European Parliament Brokers Deal For Clinical Trial Transparency

After a months-long push, a deal was reached this week at the European Parliament would require drugmakers and academic researchers to upload all results of their European clinical trials to a publicly accessible database (see this). The move comes amid ongoing debate over the extent to which the pharmaceutical industry will agree to disclose clinical trial data in the wake of scandals that indicated safety or effectiveness information had been withheld. “For too long, unflattering studies have gone undisclosed.
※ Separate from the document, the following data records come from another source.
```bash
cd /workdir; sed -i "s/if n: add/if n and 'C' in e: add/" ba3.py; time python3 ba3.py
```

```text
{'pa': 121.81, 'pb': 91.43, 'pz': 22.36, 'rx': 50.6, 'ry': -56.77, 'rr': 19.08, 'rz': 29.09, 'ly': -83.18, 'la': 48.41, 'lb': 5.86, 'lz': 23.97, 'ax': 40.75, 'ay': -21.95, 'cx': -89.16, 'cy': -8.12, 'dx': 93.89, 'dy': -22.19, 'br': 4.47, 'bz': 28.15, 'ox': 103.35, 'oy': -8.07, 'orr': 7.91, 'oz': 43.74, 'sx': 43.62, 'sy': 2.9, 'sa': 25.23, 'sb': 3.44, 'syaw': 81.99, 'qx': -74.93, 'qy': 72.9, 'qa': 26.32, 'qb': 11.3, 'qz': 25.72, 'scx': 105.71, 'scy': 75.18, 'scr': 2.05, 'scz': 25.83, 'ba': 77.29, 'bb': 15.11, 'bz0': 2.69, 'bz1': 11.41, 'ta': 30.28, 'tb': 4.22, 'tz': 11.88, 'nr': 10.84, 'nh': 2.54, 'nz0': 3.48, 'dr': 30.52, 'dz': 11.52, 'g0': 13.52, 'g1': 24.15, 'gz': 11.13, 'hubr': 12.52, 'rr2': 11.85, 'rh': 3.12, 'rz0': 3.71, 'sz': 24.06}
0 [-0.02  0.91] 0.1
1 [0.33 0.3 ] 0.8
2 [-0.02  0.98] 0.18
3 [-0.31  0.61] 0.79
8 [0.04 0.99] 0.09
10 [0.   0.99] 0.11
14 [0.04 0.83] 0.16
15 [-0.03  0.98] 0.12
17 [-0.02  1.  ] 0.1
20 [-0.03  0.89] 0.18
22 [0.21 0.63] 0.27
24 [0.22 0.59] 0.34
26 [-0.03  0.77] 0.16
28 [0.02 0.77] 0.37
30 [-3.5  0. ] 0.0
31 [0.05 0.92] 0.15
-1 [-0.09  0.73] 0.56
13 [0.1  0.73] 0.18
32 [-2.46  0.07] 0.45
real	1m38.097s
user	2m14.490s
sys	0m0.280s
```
Around half of all trials are never published, usually those with negative or disappointing results,” says the lead legislator for the Environment, Public Health and Food Safety Committee in the European Parliament. “It is vital that we know about negative outcomes, otherwise trials can be conducted repeatedly before it becomes public knowledge that they are ineffective, or even dangerous,” she says in a statement. As we noted previously, transparency is not the only issue raised by Willmott. She endorses the idea of overarching regulation for running trials that would, in particular, better serve the needs of small populations of patients with rare diseases (back story with a link to her report). She also supports longer approval times required for trials, calibrating ethics committees across Europe and establishing national indemnification systems among member states. Indeed, the transparency requirement is part of broader legislation that is designed to cre...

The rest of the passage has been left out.